Voters may see county sales tax increase on ballot again

By Andrew Maloney

Just when you thought all the votes were tallied .

The results from the Nov. 4 election in Champaign County showed that the proposed 1 percent sales tax increase to benefit school facilities was struck down. But with the remaining provisional and military absentee ballots still left to be tallied on Tuesday, there remains a chance that the initial election result could be overturned.

Still, local school officials in Champaign and Urbana aren’t counting on it.

“I haven’t heard yet. I would certainly not expect that to happen,” said David Tomlinson, president of the Champaign School Board. “I think the likelihood is extraordinarily low.”

Tomlinson said that if the tax had been enacted, Unit 4 would have used the proceeds to pay off about $15.6 million in construction debt as well as improve energy efficiency and renovate elementary schools.

Mark Netter, president of the Urbana School Board, indicated that he had not heard the results of the final count, but he also said the revenue generated from the sales tax also would have been beneficial for school construction in District 116.

“You provide a stable revenue source, and you eliminate the boom and bust cycle in school construction funding,” Netter said. “That allows you to plan ahead for years instead of getting a big pot of money every 20 years, fixing something up, then getting nothing for a while.”

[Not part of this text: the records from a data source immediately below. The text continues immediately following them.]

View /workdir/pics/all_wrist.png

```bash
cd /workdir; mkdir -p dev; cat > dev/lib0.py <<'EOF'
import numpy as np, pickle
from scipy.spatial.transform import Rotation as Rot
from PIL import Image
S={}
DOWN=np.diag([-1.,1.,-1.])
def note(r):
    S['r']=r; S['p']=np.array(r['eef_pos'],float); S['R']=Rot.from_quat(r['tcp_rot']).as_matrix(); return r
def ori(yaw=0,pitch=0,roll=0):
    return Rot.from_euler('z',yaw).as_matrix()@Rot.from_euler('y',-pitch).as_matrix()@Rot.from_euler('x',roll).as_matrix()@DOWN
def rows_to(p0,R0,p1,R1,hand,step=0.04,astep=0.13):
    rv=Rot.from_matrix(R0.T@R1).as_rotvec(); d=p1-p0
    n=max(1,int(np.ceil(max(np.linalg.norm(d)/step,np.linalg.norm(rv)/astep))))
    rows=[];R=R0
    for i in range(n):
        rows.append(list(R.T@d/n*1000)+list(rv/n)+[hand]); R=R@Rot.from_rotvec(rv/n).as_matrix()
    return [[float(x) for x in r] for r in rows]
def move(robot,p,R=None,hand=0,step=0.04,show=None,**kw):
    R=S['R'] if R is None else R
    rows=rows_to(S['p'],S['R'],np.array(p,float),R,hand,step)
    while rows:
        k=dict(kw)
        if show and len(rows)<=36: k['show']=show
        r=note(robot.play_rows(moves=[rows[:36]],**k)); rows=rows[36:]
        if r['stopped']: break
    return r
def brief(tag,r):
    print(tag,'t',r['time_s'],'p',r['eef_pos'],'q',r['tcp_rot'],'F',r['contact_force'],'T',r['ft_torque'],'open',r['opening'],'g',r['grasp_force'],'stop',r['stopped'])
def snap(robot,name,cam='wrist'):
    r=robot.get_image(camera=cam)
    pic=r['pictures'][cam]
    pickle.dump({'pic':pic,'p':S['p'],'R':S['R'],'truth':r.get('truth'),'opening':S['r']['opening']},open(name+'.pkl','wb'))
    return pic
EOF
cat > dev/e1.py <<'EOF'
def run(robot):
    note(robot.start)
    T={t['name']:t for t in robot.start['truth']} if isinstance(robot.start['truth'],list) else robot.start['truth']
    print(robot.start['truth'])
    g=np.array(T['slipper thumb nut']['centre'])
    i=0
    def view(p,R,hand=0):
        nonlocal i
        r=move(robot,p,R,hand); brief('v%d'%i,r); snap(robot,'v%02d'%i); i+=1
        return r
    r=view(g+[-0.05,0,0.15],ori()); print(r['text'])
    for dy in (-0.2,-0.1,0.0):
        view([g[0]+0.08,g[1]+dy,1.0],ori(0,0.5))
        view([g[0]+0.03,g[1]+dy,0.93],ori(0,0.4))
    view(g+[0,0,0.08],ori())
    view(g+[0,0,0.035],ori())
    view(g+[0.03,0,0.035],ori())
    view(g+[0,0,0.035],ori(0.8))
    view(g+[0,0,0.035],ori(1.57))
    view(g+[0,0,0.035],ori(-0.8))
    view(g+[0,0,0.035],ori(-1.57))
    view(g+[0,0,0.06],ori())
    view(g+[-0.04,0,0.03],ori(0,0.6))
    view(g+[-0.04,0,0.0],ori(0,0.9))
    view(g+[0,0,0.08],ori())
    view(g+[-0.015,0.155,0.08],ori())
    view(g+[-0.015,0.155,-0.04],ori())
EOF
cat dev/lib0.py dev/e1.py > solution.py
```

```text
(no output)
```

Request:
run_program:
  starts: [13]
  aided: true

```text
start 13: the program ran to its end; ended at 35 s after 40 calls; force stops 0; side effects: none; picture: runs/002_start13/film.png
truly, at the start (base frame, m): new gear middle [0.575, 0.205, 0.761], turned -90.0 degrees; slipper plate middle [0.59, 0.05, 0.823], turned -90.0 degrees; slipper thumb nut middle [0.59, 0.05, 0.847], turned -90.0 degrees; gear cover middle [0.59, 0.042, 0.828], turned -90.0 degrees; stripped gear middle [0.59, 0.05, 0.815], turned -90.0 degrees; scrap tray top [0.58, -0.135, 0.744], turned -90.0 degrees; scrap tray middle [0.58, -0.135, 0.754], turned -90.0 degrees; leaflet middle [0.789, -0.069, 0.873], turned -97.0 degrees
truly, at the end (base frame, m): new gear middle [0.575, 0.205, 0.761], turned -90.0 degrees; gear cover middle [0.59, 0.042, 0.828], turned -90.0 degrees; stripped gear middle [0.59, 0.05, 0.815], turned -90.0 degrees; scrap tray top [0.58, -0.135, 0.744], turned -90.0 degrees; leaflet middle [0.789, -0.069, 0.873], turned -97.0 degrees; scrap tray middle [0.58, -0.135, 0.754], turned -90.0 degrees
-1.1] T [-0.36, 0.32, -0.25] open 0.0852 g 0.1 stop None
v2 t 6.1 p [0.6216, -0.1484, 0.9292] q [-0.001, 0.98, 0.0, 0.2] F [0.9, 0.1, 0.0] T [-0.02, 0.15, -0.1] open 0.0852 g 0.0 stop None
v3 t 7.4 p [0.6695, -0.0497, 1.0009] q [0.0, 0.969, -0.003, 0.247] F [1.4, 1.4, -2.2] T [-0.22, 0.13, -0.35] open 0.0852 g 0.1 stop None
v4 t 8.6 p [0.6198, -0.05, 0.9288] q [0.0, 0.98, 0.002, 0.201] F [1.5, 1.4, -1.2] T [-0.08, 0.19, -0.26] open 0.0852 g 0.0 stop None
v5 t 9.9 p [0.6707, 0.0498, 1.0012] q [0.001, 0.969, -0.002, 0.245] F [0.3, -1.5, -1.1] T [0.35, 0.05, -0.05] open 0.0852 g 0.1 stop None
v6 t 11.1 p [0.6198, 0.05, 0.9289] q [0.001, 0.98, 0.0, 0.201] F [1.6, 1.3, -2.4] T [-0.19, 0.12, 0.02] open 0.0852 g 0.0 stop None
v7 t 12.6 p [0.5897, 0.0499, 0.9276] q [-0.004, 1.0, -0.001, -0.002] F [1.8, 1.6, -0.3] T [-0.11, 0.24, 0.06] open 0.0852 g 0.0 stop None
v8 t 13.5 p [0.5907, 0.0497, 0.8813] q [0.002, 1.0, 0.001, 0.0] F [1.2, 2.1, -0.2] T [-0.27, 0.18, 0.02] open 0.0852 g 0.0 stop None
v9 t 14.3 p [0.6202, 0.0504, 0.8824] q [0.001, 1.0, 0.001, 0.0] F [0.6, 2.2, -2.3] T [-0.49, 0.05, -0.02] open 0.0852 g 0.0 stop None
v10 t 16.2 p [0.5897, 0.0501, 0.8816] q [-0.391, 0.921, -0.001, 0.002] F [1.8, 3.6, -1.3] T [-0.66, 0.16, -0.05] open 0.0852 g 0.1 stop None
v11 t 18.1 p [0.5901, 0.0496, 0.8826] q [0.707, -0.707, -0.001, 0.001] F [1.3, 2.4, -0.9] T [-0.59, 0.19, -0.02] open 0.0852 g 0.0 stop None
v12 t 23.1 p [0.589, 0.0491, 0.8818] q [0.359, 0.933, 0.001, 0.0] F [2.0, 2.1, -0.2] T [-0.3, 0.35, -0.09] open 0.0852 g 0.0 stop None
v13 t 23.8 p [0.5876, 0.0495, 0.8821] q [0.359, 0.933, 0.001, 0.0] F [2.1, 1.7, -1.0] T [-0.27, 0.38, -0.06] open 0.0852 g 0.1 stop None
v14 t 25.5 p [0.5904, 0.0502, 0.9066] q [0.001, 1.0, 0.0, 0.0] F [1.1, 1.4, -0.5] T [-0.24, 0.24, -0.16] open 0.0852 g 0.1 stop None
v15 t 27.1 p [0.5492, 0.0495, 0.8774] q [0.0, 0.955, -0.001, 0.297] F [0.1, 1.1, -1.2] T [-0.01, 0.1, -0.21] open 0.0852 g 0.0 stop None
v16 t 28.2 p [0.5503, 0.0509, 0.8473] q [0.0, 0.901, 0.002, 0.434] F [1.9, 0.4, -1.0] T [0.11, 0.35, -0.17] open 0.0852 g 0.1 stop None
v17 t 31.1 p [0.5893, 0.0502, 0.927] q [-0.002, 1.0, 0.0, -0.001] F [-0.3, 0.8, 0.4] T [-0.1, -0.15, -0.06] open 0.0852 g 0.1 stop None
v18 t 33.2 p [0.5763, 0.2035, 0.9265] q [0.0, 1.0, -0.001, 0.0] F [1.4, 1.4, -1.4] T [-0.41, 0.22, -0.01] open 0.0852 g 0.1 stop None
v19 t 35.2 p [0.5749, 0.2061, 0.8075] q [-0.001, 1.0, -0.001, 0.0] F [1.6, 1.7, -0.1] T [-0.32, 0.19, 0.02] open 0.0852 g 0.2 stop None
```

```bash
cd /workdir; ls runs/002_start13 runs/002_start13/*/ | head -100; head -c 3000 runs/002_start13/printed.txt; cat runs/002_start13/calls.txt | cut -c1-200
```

As to why the residents of Champaign County decided to vote against the tax, Tomlinson said he wasn’t certain. However, he said he believes that the residents in the neighboring communities of Champaign and Urbana are still in favor of the referendum, even though the Champaign County as a whole voted against it. He also mentioned that the state of the economy probably played a factor in the initial vote.

“I think fears about the economy certainly come into play any time you use the word ‘tax,'” Tomlinson said. “So I think that’s probably the big issue.”

But while these officials aren’t expecting the tax issue to make a comeback at this moment in time, both believe that it will be back on the ballot at some point in the near future. Tomlinson said the superintendents and members of the school board in Champaign would meet to discuss the issue soon. He added that it would take 51 percent of the population of county school districts to put it back on the ballot, and that it would have to take the form of another sales tax referendum as per county law.

Netter said he would not be surprised if the idea was back on the ballot next year.

“I think the 14 school districts in the county are talking about that right now,” Netter said. “I think the initial discussion will be to try to put it back on the ballot in April.”

For now though, Tomlinson says the burden of funding schools will still remain with local residents even though the sales tax did not pass Nov. 4.

“Right, wrong or indifferent, the state doesn’t fund its fair share,” Tomlinson said.

“So it looks like it’s up to the local folks to fund their own schools because the state makes a lot of promises and doesn’t come through.”